152. How do you clean noisy textual data for GenAI training?

  • Remove non-text elements (HTML, code artifacts)

  • Normalize whitespaces and characters

  • Use heuristics or classifiers to remove off-topic/toxic content

  • Use language detection to remove non-target language content


153. What is tokenization drift and how do you prevent it?

Tokenization drift occurs when the tokenizer used during training differs from the one used at inference. Prevent it by:

  • Using the same tokenizer version across pipeline stages

  • Locking tokenizer vocab

  • Including tokenizer metadata in model checkpoints


154. How do you manage out-of-vocabulary (OOV) tokens?

  • Use subword tokenization (e.g., BPE, WordPiece)

  • Add domain-specific tokens during tokenizer training

  • Avoid character-level OOV fallback unless explicitly needed


155. How would you prepare a custom dataset for fine-tuning GPT?

  • Format as JSONL with {"prompt": "...", "completion": "..."} or chat messages

  • Ensure consistent structure (e.g., user/assistant roles)

  • Clean and deduplicate entries

  • Optionally balance dataset classes/topics


156. What is the role of chunking in RAG pipelines?

  • Breaks long documents into manageable, semantically coherent pieces

  • Improves retrieval accuracy

  • Enables context-window fitting

  • Helps minimize hallucination by feeding only relevant chunks


157. How do you handle multi-language data ingestion for a GenAI use case?

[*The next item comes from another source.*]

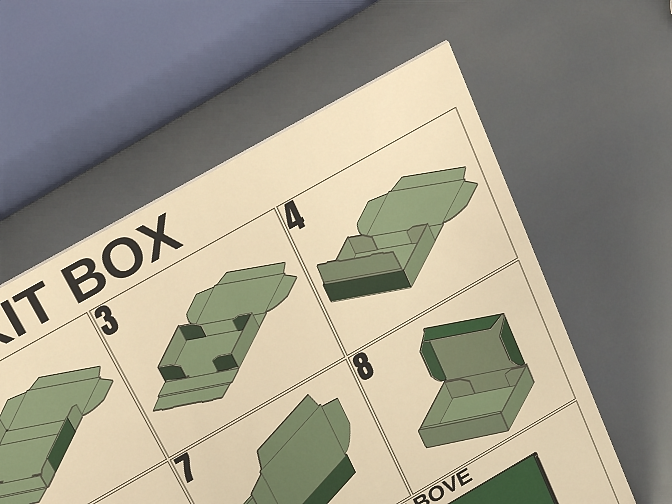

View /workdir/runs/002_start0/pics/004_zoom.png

  • Use language detection and tag inputs

  • Apply language-specific cleaning/tokenization

  • Maintain language balance or weight important languages

  • Fine-tune with multilingual embeddings or models like mT5, XLM-R


158. How do you anonymize personally identifiable data before training?

  • Use regex/NLP rules for detecting names, emails, IDs, etc.

  • Replace with placeholders ([NAME], [EMAIL])

  • Apply NER-based de-identification (spaCy, Presidio)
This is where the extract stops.